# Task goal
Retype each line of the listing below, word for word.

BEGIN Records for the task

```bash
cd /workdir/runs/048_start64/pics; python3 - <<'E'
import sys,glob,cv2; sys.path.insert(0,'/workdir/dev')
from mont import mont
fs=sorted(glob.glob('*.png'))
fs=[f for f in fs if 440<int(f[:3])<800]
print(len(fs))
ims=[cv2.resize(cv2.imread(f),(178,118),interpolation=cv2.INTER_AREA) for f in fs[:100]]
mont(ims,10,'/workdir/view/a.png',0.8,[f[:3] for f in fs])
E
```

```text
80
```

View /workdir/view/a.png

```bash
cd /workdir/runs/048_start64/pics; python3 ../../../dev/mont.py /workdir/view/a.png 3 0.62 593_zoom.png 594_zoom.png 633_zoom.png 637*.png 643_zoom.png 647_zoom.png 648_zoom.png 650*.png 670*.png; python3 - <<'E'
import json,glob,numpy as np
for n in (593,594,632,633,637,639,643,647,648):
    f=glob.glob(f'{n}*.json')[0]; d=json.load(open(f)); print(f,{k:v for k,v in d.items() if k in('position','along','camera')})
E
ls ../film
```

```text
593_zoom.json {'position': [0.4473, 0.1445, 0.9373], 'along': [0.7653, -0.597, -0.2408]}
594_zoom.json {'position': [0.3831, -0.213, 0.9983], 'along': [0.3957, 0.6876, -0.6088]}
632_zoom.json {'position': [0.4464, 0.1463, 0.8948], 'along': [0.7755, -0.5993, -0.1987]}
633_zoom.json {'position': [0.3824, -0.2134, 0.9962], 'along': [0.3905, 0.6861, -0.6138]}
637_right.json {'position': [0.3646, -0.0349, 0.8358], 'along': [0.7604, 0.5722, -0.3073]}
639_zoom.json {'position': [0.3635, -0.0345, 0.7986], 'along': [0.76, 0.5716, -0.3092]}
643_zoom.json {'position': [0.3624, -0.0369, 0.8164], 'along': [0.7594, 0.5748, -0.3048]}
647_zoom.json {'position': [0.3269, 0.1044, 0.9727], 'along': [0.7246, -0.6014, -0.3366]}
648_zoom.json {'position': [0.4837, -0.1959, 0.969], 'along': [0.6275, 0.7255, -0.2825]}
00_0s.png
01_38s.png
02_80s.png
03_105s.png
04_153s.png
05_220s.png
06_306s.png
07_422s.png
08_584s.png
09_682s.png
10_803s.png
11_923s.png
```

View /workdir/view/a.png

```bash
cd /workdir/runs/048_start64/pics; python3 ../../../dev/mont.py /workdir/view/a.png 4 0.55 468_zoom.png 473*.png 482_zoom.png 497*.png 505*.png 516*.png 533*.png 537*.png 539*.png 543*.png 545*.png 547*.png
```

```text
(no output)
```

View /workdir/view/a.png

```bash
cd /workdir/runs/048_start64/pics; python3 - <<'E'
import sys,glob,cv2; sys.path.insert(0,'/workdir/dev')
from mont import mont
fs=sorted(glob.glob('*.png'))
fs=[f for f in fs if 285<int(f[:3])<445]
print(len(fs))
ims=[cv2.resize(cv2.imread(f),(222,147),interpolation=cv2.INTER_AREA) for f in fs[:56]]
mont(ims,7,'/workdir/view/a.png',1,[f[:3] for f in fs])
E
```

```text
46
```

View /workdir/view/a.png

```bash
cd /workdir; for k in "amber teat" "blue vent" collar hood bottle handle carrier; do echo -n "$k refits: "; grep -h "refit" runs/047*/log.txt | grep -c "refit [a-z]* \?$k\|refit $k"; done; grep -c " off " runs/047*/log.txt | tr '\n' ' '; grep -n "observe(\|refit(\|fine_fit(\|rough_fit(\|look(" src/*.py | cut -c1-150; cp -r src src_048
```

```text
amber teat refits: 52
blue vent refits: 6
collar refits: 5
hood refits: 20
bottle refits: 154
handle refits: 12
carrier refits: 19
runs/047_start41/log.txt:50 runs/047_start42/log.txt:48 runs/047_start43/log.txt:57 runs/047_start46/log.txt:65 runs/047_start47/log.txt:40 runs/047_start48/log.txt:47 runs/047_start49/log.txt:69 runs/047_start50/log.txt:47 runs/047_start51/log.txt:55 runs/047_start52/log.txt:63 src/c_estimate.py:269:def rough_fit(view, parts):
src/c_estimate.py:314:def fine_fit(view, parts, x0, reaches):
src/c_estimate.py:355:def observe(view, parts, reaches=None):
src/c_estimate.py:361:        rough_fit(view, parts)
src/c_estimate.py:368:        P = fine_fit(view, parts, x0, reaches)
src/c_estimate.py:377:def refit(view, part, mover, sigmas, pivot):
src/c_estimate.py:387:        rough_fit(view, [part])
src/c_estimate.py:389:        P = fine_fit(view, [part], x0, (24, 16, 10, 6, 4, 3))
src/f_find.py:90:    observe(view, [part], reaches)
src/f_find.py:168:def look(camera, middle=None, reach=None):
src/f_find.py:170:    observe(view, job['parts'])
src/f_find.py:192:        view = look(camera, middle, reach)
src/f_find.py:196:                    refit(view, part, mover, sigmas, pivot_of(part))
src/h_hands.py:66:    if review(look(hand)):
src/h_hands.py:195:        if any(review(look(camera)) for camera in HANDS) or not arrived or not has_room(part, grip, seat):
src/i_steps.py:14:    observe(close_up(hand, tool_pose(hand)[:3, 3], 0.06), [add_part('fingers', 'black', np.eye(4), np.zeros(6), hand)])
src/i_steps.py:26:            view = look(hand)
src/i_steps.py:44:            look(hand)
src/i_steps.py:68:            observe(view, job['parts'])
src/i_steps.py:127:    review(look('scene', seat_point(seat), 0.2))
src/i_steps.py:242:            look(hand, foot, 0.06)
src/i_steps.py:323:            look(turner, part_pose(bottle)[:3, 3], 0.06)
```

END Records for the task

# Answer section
```bash
cd /workdir/runs/048_start64/pics; python3 - <<'E'
import sys,glob,cv2; sys.path.insert(0,'/workdir/dev')
from mont import mont
fs=sorted(glob.glob('*.png'))
fs=[f for f in fs if 440<int(f[:3])<800]
print(len(fs))
ims=[cv2.resize(cv2.imread(f),(178,118),interpolation=cv2.INTER_AREA) for f in fs[:100]]
mont(ims,10,'/workdir/view/a.png',0.8,[f[:3] for f in fs])
E
```

```text
80
```

View /workdir/view/a.png

```bash
cd /workdir/runs/048_start64/pics; python3 ../../../dev/mont.py /workdir/view/a.png 3 0.62 593_zoom.png 594_zoom.png 633_zoom.png 637*.png 643_zoom.png 647_zoom.png 648_zoom.png 650*.png 670*.png; python3 - <<'E'
import json,glob,numpy as np
for n in (593,594,632,633,637,639,643,647,648):
    f=glob.glob(f'{n}*.json')[0]; d=json.load(open(f)); print(f,{k:v for k,v in d.items() if k in('position','along','camera')})
E
ls ../film
```

```text
593_zoom.json {'position': [0.4473, 0.1445, 0.9373], 'along': [0.7653, -0.597, -0.2408]}
594_zoom.json {'position': [0.3831, -0.213, 0.9983], 'along': [0.3957, 0.6876, -0.6088]}
632_zoom.json {'position': [0.4464, 0.1463, 0.8948], 'along': [0.7755, -0.5993, -0.1987]}
633_zoom.json {'position': [0.3824, -0.2134, 0.9962], 'along': [0.3905, 0.6861, -0.6138]}
637_right.json {'position': [0.3646, -0.0349, 0.8358], 'along': [0.7604, 0.5722, -0.3073]}
639_zoom.json {'position': [0.3635, -0.0345, 0.7986], 'along': [0.76, 0.5716, -0.3092]}
643_zoom.json {'position': [0.3624, -0.0369, 0.8164], 'along': [0.7594, 0.5748, -0.3048]}
647_zoom.json {'position': [0.3269, 0.1044, 0.9727], 'along': [0.7246, -0.6014, -0.3366]}
648_zoom.json {'position': [0.4837, -0.1959, 0.969], 'along': [0.6275, 0.7255, -0.2825]}
00_0s.png
01_38s.png
02_80s.png
03_105s.png
04_153s.png
05_220s.png
06_306s.png
07_422s.png
08_584s.png
09_682s.png
10_803s.png
11_923s.png
```

View /workdir/view/a.png

```bash
cd /workdir/runs/048_start64/pics; python3 ../../../dev/mont.py /workdir/view/a.png 4 0.55 468_zoom.png 473*.png 482_zoom.png 497*.png 505*.png 516*.png 533*.png 537*.png 539*.png 543*.png 545*.png 547*.png
```

```text
(no output)
```

View /workdir/view/a.png

```bash
cd /workdir/runs/048_start64/pics; python3 - <<'E'
import sys,glob,cv2; sys.path.insert(0,'/workdir/dev')
from mont import mont
fs=sorted(glob.glob('*.png'))
fs=[f for f in fs if 285<int(f[:3])<445]
print(len(fs))
ims=[cv2.resize(cv2.imread(f),(222,147),interpolation=cv2.INTER_AREA) for f in fs[:56]]
mont(ims,7,'/workdir/view/a.png',1,[f[:3] for f in fs])
E
```

```text
46
```

View /workdir/view/a.png

```bash
cd /workdir; for k in "amber teat" "blue vent" collar hood bottle handle carrier; do echo -n "$k refits: "; grep -h "refit" runs/047*/log.txt | grep -c "refit [a-z]* \?$k\|refit $k"; done; grep -c " off " runs/047*/log.txt | tr '\n' ' '; grep -n "observe(\|refit(\|fine_fit(\|rough_fit(\|look(" src/*.py | cut -c1-150; cp -r src src_048
```

```text
amber teat refits: 52
blue vent refits: 6
collar refits: 5
hood refits: 20
bottle refits: 154
handle refits: 12
carrier refits: 19
runs/047_start41/log.txt:50 runs/047_start42/log.txt:48 runs/047_start43/log.txt:57 runs/047_start46/log.txt:65 runs/047_start47/log.txt:40 runs/047_start48/log.txt:47 runs/047_start49/log.txt:69 runs/047_start50/log.txt:47 runs/047_start51/log.txt:55 runs/047_start52/log.txt:63 src/c_estimate.py:269:def rough_fit(view, parts):
src/c_estimate.py:314:def fine_fit(view, parts, x0, reaches):
src/c_estimate.py:355:def observe(view, parts, reaches=None):
src/c_estimate.py:361:        rough_fit(view, parts)
src/c_estimate.py:368:        P = fine_fit(view, parts, x0, reaches)
src/c_estimate.py:377:def refit(view, part, mover, sigmas, pivot):
src/c_estimate.py:387:        rough_fit(view, [part])
src/c_estimate.py:389:        P = fine_fit(view, [part], x0, (24, 16, 10, 6, 4, 3))
src/f_find.py:90:    observe(view, [part], reaches)
src/f_find.py:168:def look(camera, middle=None, reach=None):
src/f_find.py:170:    observe(view, job['parts'])
src/f_find.py:192:        view = look(camera, middle, reach)
src/f_find.py:196:                    refit(view, part, mover, sigmas, pivot_of(part))
src/h_hands.py:66:    if review(look(hand)):
src/h_hands.py:195:        if any(review(look(camera)) for camera in HANDS) or not arrived or not has_room(part, grip, seat):
src/i_steps.py:14:    observe(close_up(hand, tool_pose(hand)[:3, 3], 0.06), [add_part('fingers', 'black', np.eye(4), np.zeros(6), hand)])
src/i_steps.py:26:            view = look(hand)
src/i_steps.py:44:            look(hand)
src/i_steps.py:68:            observe(view, job['parts'])
src/i_steps.py:127:    review(look('scene', seat_point(seat), 0.2))
src/i_steps.py:242:            look(hand, foot, 0.06)
src/i_steps.py:323:            look(turner, part_pose(bottle)[:3, 3], 0.06)
```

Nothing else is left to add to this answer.